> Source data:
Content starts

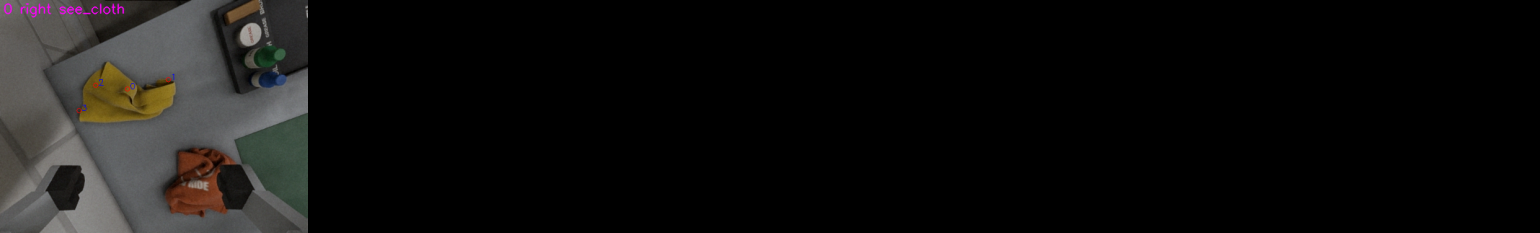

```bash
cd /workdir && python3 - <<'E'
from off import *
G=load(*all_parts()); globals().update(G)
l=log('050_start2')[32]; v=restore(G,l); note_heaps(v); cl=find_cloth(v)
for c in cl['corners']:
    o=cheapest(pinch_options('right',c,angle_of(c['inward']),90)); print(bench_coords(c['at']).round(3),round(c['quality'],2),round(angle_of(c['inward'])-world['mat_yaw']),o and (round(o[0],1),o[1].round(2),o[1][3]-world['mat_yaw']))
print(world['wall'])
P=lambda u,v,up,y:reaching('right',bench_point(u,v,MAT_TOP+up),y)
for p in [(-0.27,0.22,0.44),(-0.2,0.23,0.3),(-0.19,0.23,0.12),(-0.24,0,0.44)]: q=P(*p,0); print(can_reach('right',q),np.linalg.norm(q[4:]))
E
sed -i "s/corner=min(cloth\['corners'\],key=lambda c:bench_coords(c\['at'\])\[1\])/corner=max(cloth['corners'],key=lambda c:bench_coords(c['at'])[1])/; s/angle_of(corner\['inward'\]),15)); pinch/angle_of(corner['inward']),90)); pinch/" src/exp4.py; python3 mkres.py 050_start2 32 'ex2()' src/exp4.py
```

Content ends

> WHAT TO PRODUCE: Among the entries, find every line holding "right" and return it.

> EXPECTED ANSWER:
    o=cheapest(pinch_options('right',c,angle_of(c['inward']),90)); print(bench_coords(c['at']).round(3),round(c['quality'],2),round(angle_of(c['inward'])-world['mat_yaw']),o and (round(o[0],1),o[1].round(2),o[1][3]-world['mat_yaw']))
P=lambda u,v,up,y:reaching('right',bench_point(u,v,MAT_TOP+up),y)
for p in [(-0.27,0.22,0.44),(-0.2,0.23,0.3),(-0.19,0.23,0.12),(-0.24,0,0.44)]: q=P(*p,0); print(can_reach('right',q),np.linalg.norm(q[4:]))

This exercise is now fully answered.